TRIBUNJOGJA.COM - Ketombe merupakan kondisi kulit kepala yang ditandai dengan pengelupasan sel kulit mati secara berlebihan.
Ketombe umumnya berkaitan dengan ketidakseimbangan minyak alami kulit kepala, pertumbuhan jamur Malassezia, hingga respons kulit terhadap produk perawatan tertentu.
Meski sering dianggap sepele, ketombe dapat menimbulkan rasa gatal, iritasi, bahkan memperburuk kerontokan rambut jika tidak ditangani dengan tepat.
Menariknya, ketombe tidak selalu disebabkan oleh kurangnya kebersihan. Dalam banyak kasus, kebiasaan sehari-hari yang tampak sederhana justru menjadi pemicu utama munculnya ketombe.
Berikut enam kebiasaan yang dapat membuat rambut mudah berketombe.
Baca juga: 6 Tips Merawat Rambut yang Diwarnai agar Tetap Sehat dan Tidak Mudah Pudar
Frekuensi keramas yang tidak tepat dapat mengganggu keseimbangan kulit kepala. Keramas terlalu sering berisiko menghilangkan minyak alami yang berfungsi menjaga kelembapan dan perlindungan kulit kepala.
Kondisi ini dapat memicu kulit kepala kering, iritasi, dan pengelupasan berlebih.
Sebaliknya, jarang keramas membuat minyak, keringat, dan sel kulit mati menumpuk. Penumpukan ini menciptakan lingkungan yang ideal bagi jamur penyebab ketombe untuk berkembang.

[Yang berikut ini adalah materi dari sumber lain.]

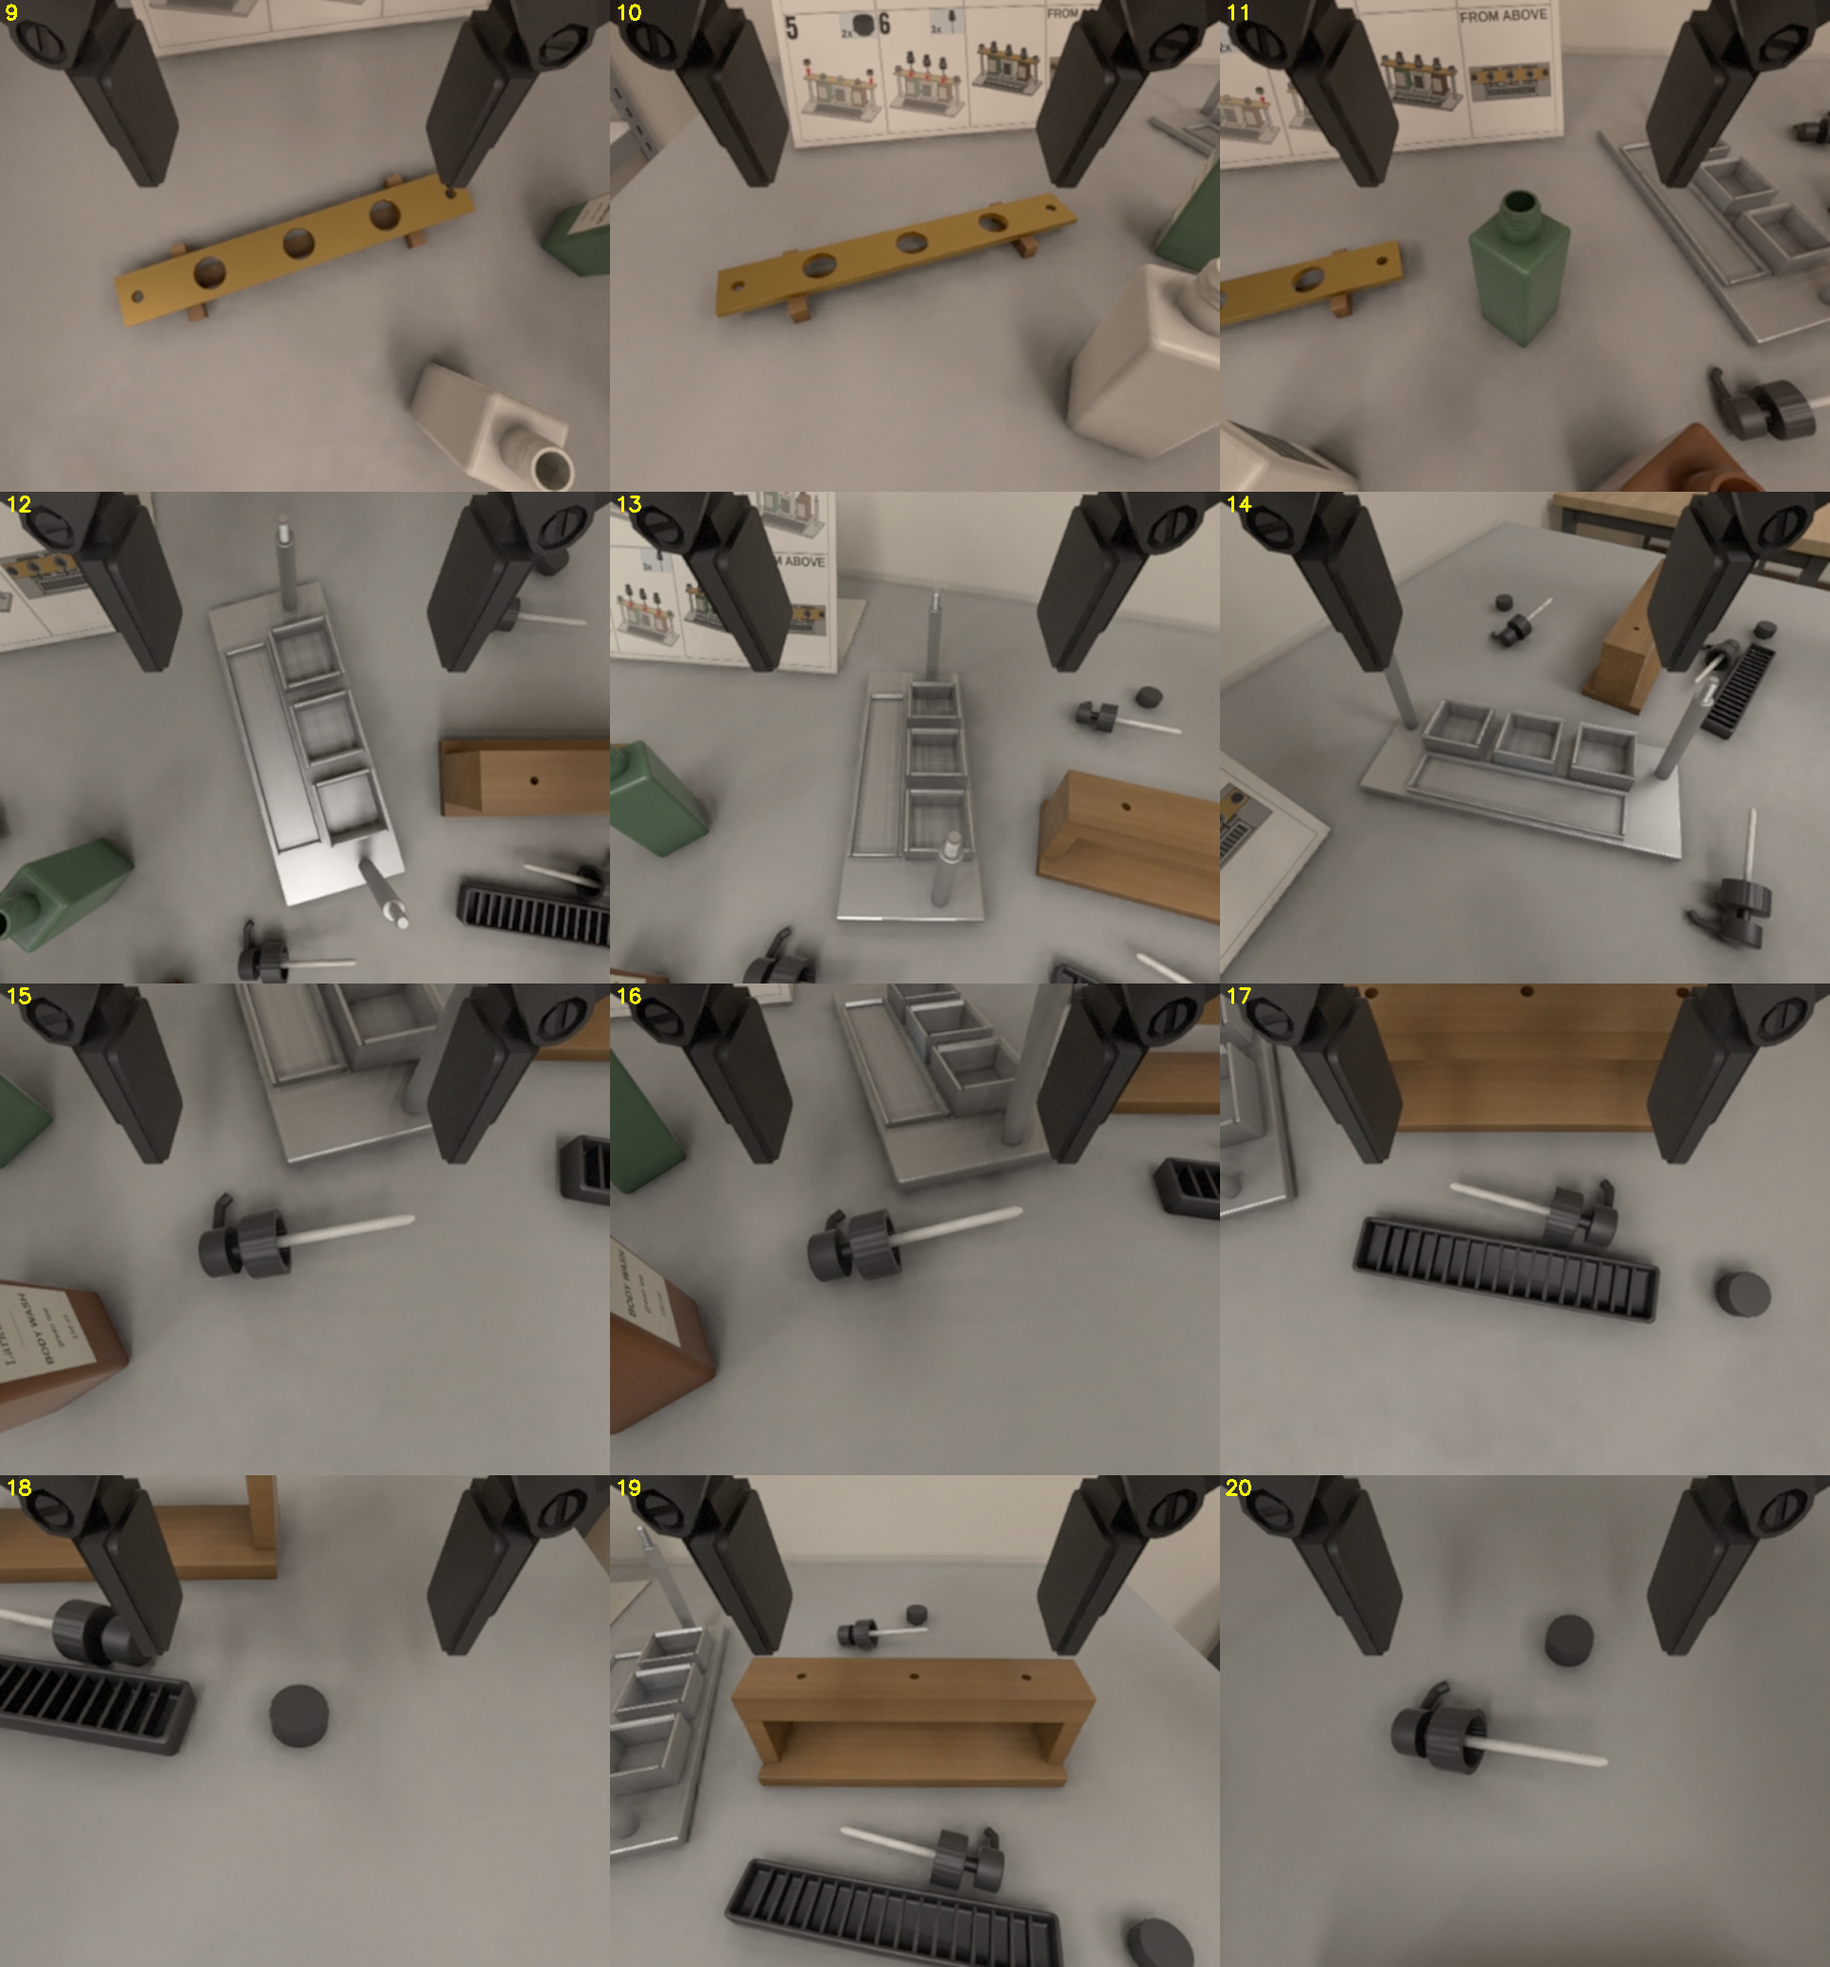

Secara umum, frekuensi keramas ideal adalah dua hingga tiga kali dalam seminggu, disesuaikan dengan jenis kulit kepala dan aktivitas harian.
Kulit kepala berminyak dapat dicuci lebih sering dengan sampo lembut, sementara kulit kepala kering sebaiknya tidak terlalu sering keramas agar kelembapannya tetap terjaga.

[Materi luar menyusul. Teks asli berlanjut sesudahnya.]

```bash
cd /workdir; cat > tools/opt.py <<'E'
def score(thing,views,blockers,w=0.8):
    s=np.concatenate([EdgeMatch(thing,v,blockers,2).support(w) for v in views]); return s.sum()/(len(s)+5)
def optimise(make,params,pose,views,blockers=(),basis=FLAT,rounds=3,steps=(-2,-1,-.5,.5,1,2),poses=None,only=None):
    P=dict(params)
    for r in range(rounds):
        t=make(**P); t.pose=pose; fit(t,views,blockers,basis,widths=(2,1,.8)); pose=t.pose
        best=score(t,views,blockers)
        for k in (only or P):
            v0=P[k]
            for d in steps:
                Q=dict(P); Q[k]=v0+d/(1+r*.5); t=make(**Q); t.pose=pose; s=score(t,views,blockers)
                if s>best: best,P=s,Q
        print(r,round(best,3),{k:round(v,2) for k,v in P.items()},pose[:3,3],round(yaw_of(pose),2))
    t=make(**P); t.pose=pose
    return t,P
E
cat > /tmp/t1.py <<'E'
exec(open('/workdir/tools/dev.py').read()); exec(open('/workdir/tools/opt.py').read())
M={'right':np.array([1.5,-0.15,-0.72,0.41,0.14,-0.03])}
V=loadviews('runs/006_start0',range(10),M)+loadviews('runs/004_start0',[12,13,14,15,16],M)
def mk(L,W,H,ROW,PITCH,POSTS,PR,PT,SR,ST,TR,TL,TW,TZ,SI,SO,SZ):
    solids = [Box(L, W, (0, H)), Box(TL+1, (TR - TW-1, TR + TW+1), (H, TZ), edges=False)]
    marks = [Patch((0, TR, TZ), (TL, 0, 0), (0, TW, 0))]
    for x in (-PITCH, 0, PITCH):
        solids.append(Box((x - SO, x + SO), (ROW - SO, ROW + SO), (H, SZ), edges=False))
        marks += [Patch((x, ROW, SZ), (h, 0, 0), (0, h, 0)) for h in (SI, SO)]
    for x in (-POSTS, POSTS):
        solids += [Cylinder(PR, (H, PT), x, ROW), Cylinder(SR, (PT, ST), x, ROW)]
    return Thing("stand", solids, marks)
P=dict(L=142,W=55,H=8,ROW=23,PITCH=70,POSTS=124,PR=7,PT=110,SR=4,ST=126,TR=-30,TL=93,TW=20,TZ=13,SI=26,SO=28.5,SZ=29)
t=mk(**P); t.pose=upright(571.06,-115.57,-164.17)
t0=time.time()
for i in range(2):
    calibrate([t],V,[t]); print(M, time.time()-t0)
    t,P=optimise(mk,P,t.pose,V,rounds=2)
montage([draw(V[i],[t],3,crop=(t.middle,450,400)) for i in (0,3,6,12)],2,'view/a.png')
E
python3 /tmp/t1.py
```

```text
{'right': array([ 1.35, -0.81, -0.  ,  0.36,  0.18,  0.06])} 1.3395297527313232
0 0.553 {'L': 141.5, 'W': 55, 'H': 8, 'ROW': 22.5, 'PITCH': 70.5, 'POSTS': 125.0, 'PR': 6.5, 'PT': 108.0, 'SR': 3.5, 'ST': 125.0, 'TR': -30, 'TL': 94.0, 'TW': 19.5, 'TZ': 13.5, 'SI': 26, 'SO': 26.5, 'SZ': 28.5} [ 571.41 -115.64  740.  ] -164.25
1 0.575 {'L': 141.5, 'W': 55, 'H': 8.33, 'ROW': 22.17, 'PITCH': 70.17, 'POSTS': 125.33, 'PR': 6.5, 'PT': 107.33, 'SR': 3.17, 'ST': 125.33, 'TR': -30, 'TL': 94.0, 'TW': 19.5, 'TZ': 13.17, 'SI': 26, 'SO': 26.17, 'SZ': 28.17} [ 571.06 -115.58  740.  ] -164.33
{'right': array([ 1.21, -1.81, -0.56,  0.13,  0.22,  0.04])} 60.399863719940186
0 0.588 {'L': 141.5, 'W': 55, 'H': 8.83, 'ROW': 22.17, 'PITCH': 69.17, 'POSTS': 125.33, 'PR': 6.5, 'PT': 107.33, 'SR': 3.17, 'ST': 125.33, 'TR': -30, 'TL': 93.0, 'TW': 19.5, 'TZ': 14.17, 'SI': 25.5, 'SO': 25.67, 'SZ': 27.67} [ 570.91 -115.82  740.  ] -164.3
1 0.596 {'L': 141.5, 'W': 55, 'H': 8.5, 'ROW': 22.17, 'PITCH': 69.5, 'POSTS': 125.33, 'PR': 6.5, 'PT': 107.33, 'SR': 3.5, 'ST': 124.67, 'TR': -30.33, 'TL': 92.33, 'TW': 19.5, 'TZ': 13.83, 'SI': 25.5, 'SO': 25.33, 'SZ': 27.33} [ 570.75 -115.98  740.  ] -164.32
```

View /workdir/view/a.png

Pemilihan sampo yang tidak sesuai dengan kondisi kulit kepala merupakan salah satu penyebab utama ketombe sulit diatasi.
Kulit kepala yang mudah berketombe membutuhkan sampo dengan formula yang tepat, bukan sekadar wangi atau menghasilkan banyak busa.
Untuk kulit kepala mudah berketombe, kandungan yang dianjurkan antara lain:
Sebaliknya, sampo dengan deterjen keras atau kandungan yang terlalu berat dapat memperparah kondisi ketombe.
Deterjen kuat berisiko membuat kulit kepala kering, sementara formula yang terlalu kaya dapat meninggalkan residu dan menyumbat pori-pori kulit kepala.
Keramas yang dilakukan terburu-buru atau hanya fokus pada batang rambut membuat kulit kepala tidak benar-benar bersih. Idealnya, sampo tidak langsung dibilas setelah diaplikasikan.
Sampo perlu didiamkan sekitar 30–60 detik sambil kulit kepala dipijat lembut agar kotoran, minyak berlebih, dan sel kulit mati terangkat dengan maksimal.
Penggunaan pomade, hair spray, atau gel rambut secara berlebihan dapat menyumbat pori-pori kulit kepala.
Jika residunya tidak dibersihkan dengan baik, produk styling dapat menyebabkan iritasi dan memperparah ketombe.
Rasa gatal sering memicu kebiasaan menggaruk. Padahal, menggaruk terlalu sering dapat melukai kulit kepala, memicu peradangan, dan membuat ketombe semakin parah.
Kurang tidur, stres berkepanjangan, serta asupan nutrisi yang tidak seimbang dapat memengaruhi kesehatan kulit kepala dan memicu ketombe.
Asupan protein, vitamin B, zinc, serta omega-3 berperan penting dalam menjaga keseimbangan kulit kepala dan kekuatan rambut.
Nutrisi tersebut dapat diperoleh dari ikan, telur, kacang-kacangan, sayuran hijau, serta buah-buahan yang dikonsumsi secara rutin.